Pursuant to the requirements of the Securities Exchange Act of 1934, Stone Energy Corporation has duly caused this report to be signed on its behalf by the undersigned hereunto duly authorized.

 

    STONE ENERGY CORPORATION
Date: June 30, 2014     By:   /s/ Lisa S. Jaubert
     

Lisa S. Jaubert

Senior Vice President,

General Counsel & Secretary


EXHIBIT INDEX

 

Exhibit
Number

  

Description

99.1    Press release dated June 30, 2014, “Stone Energy Corporation Announces Sale of Non-Core GOM Shelf Properties.”
EX-99.1 2 d749434dex991.htm EX-99.1 EX-99.1

Exhibit 99.1

STONE ENERGY CORPORATION

Announces Sale of Non-Core GOM Shelf Properties

LAFAYETTE, LA. June 30, 2014

Stone Energy Corporation (NYSE: SGY) today announced a definitive agreement to sell its non-core Gulf of Mexico (GOM) conventional shelf properties to Talos Energy Offshore LLC for $200 million in cash and assumed future undiscounted abandonment liabilities estimated at approximately $117 million. These properties represented production volumes of approximately 57 MMcfe per day for the first quarter of 2014 (58% natural gas). The estimated proved reserves associated with these properties represented approximately 9% of Stone’s year end 2013 estimated proved reserves. Stone will retain an option for a 50% working interest in the deep drilling rights on the properties.

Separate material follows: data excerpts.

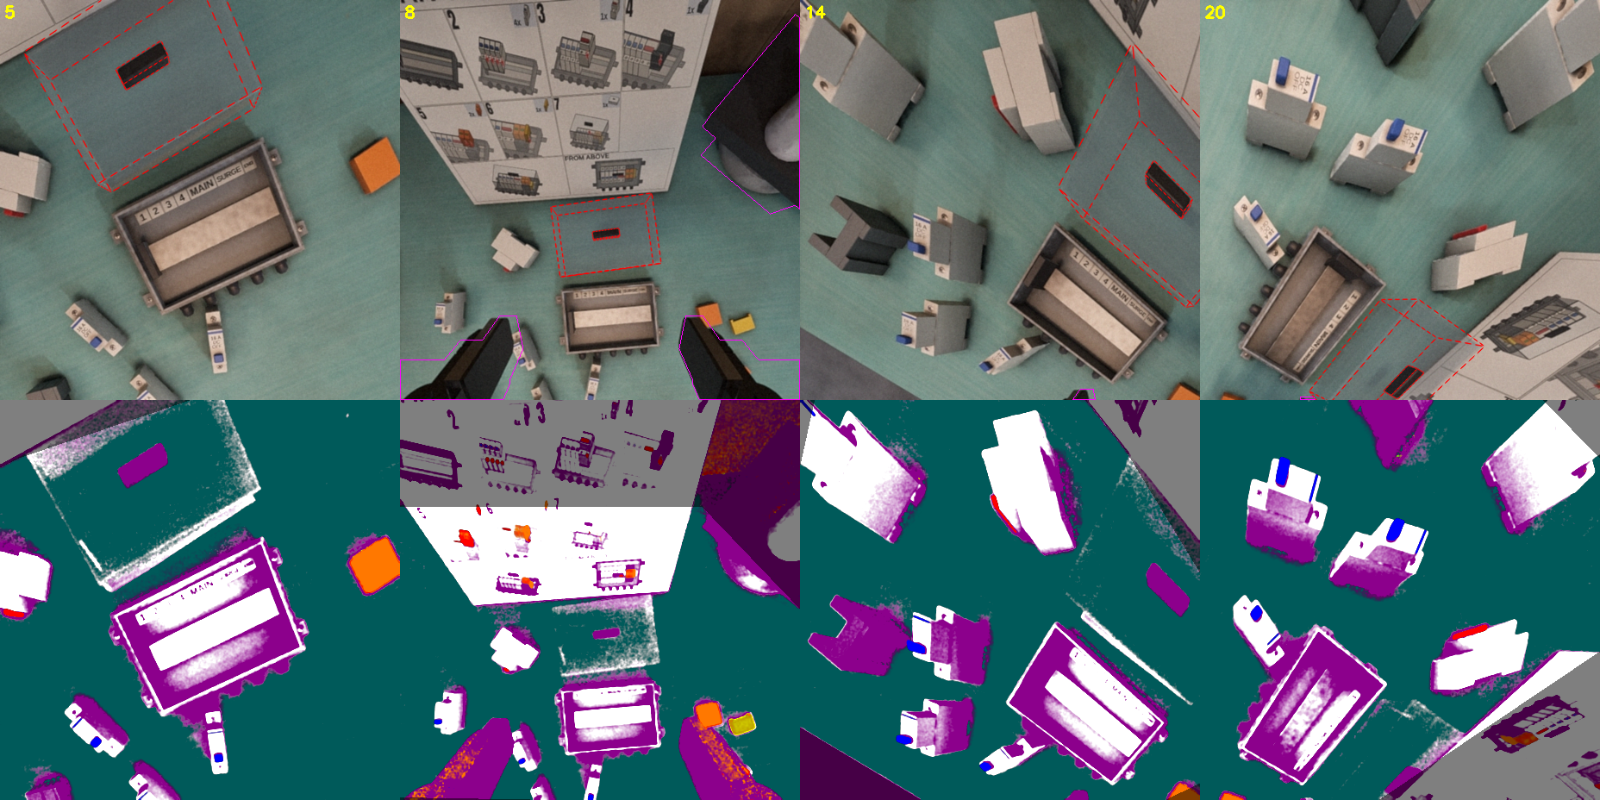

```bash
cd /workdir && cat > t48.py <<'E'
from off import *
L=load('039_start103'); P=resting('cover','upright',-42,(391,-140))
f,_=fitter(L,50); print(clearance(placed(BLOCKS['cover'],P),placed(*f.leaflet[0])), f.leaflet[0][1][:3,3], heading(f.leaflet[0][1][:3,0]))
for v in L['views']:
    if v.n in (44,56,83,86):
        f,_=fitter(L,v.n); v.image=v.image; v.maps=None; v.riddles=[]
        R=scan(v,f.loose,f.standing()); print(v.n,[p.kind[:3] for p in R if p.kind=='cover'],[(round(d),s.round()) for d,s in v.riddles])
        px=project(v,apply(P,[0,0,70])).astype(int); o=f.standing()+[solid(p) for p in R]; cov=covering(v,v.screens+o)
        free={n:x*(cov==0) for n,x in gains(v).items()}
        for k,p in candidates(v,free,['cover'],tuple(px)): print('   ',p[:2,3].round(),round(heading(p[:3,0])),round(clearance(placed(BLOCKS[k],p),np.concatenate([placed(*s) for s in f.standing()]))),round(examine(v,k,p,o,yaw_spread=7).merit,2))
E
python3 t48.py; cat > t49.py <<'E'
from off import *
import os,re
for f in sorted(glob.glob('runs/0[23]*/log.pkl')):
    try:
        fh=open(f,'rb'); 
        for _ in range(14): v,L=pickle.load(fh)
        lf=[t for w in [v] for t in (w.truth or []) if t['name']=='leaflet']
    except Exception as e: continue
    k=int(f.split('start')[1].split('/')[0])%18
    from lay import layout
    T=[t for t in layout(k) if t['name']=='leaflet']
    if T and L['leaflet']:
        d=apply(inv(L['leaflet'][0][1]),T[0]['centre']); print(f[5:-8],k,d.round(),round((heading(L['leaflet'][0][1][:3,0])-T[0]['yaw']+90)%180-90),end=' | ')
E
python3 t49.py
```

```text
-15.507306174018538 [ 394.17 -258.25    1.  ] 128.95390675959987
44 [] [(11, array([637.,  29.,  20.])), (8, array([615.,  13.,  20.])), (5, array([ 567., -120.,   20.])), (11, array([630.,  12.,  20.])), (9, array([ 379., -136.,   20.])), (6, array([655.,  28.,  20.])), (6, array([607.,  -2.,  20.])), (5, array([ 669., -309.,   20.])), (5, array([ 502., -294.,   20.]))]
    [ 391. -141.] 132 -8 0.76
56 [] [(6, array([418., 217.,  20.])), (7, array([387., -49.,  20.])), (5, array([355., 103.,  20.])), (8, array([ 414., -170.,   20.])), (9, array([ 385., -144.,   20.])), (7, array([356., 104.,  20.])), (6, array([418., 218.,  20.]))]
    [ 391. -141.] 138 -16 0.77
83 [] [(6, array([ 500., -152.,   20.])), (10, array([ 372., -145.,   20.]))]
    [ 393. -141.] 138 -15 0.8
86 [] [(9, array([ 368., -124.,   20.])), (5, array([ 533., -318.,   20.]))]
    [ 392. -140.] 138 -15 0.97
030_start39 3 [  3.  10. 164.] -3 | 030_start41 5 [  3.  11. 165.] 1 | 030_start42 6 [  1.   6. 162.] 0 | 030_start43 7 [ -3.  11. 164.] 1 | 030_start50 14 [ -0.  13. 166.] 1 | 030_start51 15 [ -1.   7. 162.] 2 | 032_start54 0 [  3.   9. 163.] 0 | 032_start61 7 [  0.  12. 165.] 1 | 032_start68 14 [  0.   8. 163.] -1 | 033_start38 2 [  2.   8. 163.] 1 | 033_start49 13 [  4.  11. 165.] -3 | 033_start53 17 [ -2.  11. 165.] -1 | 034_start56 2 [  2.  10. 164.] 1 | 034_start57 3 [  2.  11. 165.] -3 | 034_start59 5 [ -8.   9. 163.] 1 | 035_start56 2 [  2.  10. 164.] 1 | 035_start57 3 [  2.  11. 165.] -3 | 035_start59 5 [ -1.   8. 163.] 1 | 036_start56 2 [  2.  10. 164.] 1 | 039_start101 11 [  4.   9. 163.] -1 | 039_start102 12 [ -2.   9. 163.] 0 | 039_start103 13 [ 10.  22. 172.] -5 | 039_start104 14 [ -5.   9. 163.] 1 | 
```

Chairman, President and Chief Executive Officer David H. Welch stated, “The sale of our non-core GOM shelf properties will allow us to further focus our efforts on GOM deep water, gulf coast deep gas and Appalachian projects, which we have targeted for our growth. We also retained the right to drill deep gas prospects on the divested properties. Our remaining conventional GOM shelf properties will consist of two core operated fields currently producing approximately 6,000 boe per day (86% oil), which will allow us to better focus our human capital and financial capital. Together with the sale of our two onshore south Louisiana properties in late 2013 and first quarter 2014, we have sold approximately $300 million in non-core GOM shelf properties with over $140 million in future undiscounted abandonment liabilities.”

The effective date will be April 1, 2014, and the transaction is expected to close by early August 2014, subject to customary closing conditions and adjustments. After the closing of this transaction, Stone will be providing updated 2014 guidance, which will adjust for the proposed divestiture. Scotia Waterous acted as the financial advisor to Stone on this transaction.

Stone Energy is an independent oil and natural gas exploration and production company headquartered in Lafayette, Louisiana with additional offices in New Orleans, Houston, Texas and Morgantown, West Virginia. Stone is engaged in the acquisition, exploration and development of properties in the Deep Water Gulf of Mexico, Appalachia and the onshore and offshore Gulf Coast. For additional information, contact Kenneth H. Beer, Chief Financial Officer, at 337-521-2210 phone, 337-521-9880 fax or via e-mail at CFO@StoneEnergy.com.

Certain statements in this press release are forward-looking and are based upon Stone’s current belief as to the outcome and timing of future events. All statements, other than statements of historical facts, that address activities that Stone plans, expects, believes, projects, estimates or anticipates will, should or may occur in the future, including the timing and closing of the transaction, future production of oil and gas, future capital expenditures and drilling of wells and future financial or operating results are forward-looking statements. Important factors that could cause actual results to differ materially from those in the forward-looking statements herein include the timing and extent of changes in commodity prices for oil and gas, operating risks and other risk factors as described in Stone’s Annual Report on Form 10-K as filed with the Securities and Exchange Commission. Should one or more of these risks or uncertainties occur, or should underlying assumptions prove incorrect, Stone’s actual results and plans could differ materially from those expressed in the forward-looking statements.